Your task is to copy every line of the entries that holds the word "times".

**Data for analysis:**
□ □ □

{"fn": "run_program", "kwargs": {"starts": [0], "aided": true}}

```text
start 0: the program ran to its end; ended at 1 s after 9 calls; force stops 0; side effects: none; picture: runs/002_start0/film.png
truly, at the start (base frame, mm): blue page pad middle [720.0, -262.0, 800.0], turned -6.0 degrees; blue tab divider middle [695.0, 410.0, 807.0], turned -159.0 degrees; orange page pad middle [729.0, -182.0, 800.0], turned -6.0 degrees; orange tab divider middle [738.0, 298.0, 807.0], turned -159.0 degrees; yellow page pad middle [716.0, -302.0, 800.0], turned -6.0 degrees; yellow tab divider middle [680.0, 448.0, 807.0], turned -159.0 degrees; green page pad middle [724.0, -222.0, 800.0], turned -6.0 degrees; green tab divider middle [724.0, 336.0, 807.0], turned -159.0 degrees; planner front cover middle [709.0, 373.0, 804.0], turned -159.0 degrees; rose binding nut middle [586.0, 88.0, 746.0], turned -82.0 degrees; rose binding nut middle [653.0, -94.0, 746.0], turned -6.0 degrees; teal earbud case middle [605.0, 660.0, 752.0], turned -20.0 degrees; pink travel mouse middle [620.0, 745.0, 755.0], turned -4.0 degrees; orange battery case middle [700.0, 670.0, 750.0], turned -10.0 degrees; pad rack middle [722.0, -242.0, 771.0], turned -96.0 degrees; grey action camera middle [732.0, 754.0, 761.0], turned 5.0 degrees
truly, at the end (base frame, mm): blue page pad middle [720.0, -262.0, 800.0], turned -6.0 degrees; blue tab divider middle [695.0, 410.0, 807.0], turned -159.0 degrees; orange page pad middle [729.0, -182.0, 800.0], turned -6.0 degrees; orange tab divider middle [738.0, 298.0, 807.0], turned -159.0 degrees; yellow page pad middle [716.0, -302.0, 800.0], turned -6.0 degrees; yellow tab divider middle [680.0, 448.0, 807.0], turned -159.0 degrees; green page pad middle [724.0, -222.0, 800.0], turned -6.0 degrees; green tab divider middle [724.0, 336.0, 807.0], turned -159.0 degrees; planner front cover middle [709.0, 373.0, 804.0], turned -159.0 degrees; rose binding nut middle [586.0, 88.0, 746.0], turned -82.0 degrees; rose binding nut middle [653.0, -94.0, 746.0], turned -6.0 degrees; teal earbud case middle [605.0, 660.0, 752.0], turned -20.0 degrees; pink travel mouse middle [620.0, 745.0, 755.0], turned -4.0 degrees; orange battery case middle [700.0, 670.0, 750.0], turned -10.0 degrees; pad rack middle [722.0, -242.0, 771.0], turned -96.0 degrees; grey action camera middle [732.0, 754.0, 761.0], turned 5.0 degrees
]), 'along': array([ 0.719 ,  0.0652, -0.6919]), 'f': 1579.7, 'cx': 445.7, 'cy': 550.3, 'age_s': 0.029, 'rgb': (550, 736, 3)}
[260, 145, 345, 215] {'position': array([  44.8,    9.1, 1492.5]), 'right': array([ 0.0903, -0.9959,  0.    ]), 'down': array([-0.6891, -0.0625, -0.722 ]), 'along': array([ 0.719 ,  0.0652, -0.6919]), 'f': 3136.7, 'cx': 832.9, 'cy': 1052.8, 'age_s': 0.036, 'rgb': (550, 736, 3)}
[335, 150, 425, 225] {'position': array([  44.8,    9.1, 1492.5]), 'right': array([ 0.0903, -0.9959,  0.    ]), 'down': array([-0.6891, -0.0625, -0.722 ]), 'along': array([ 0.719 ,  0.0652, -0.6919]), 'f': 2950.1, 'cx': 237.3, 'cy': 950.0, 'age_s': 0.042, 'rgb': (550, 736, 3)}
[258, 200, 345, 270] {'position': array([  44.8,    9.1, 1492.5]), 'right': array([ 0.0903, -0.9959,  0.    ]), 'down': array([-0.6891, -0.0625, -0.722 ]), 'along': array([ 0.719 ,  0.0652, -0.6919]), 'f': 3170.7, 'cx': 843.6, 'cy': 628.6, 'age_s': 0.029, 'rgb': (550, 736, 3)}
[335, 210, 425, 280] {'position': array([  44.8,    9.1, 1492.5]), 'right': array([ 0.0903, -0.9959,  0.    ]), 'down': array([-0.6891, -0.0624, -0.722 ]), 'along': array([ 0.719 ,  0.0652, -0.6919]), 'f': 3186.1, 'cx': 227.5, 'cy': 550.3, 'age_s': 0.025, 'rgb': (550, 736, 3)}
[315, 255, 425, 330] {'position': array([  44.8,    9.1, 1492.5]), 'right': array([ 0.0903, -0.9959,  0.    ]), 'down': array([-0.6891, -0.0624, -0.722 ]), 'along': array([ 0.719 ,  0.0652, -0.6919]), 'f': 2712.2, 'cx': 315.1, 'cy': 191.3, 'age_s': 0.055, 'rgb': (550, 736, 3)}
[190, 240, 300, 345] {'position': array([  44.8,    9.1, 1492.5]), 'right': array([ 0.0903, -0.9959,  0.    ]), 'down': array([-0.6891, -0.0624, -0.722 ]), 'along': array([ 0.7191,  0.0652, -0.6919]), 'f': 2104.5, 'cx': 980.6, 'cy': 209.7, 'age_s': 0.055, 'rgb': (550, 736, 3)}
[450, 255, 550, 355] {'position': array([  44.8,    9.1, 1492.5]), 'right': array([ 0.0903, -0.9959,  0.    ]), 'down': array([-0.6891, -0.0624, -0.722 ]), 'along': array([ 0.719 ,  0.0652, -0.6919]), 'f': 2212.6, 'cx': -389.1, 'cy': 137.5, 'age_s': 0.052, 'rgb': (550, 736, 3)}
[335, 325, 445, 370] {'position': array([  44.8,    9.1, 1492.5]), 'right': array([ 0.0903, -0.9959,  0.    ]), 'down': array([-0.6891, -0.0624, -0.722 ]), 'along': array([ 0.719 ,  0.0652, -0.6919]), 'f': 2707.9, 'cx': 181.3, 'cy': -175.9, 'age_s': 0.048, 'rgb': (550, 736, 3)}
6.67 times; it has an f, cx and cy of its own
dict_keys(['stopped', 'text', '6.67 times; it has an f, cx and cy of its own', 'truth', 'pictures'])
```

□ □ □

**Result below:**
6.67 times; it has an f, cx and cy of its own
dict_keys(['stopped', 'text', '6.67 times; it has an f, cx and cy of its own', 'truth', 'pictures'])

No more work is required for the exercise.